От растерянности я не понял и уставился на него:
— Что?
— Смоук-смоук-смоук, — он подошёл ближе и показал мне сигарету-самокрутку, которую ловко прятал в кулаке. — Один доллар, один доллар, смоук-смоук-смоук.
Только тогда я сообразил, что он предлагал марихуану для курения — smoke. Я всмотрелся в его компанию: подозрительно неопрятные, они были совсем не похожи на завсегдатаев читальных залов. На всякий случай, я побыстрей убрался подальше.
Придя на радиостанцию, я, смеясь, рассказал Тане:
— Представляете, оказывается, около библиотеки идёт бойкая торговля наркотиками. А я-то принял торговцев за посетителей библиотеки.
Она опустила пушистые ресницы:
— Да, я знаю. Я сама там покупаю.
— Вы?!
— А что вы удивляетесь? В Нью-Йорке чуть ли не все курят марихуану. А я здесь уже шесть лет. Да, можете меня поздравить — вчера я стала американской гражданкой.
— О, поздравляю!
— Спасибо, мы решили немного отпраздновать это здесь. Приглашаю вас остаться с нами.
Получить гражданство США казалось мне чуть ли не пределом мечтаний. Это означало, что ты уже гтрожил здесь не менее пяти лет. А для нас, в нашей теперешней ситуации, продержаться такой срок было нелегко. Что-то с нами со всеми будет через пять лет?..

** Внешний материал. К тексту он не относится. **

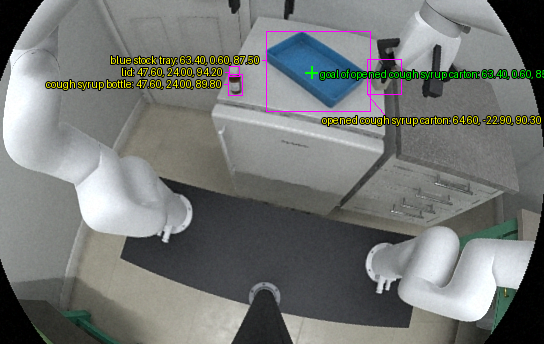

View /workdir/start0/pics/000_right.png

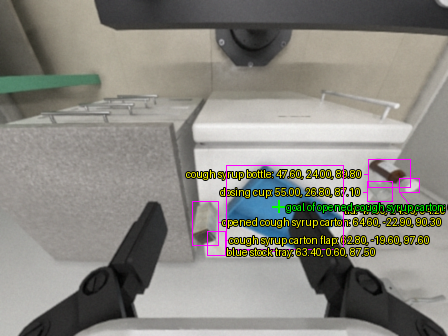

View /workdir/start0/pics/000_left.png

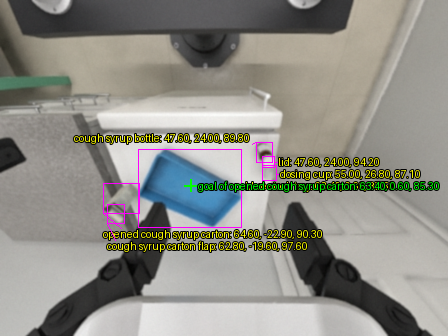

Пока Таня с несколькими женщинами готовила стол для праздника, я, как всегда, разговорился с Мишей Мусиным. Он казался мне большим авторитетом: жил здесь уже три года, знал английский, они с женой оба работали и прилично зарабатывали, дочка училась в колледже — чего ещё можно желать? Но в голове у него всегда роились странные мысли и планы. И на этот раз он размечтался:
— Вообще-то я хотел бы жить в Европе. Знаешь, старик, там всё так приятно и близко. Сел в субботу на машину, отъехал пару сотен километров от дома — вот тебе уже и другая страна, другие люди, другая культура. Не то, что здесь: один и тот же стандарт во всех штатах, во всех мотелях, во всех ресторанах. Можешь зайти в любой американский мотель и с закрытыми глазами, на ощупь, всегда найдёшь выключатель, лампу и кровать — всё на тех же самых местах, что и во всех других мотелях всех других штатов. Это скучно, и жить от этого здесь скучно.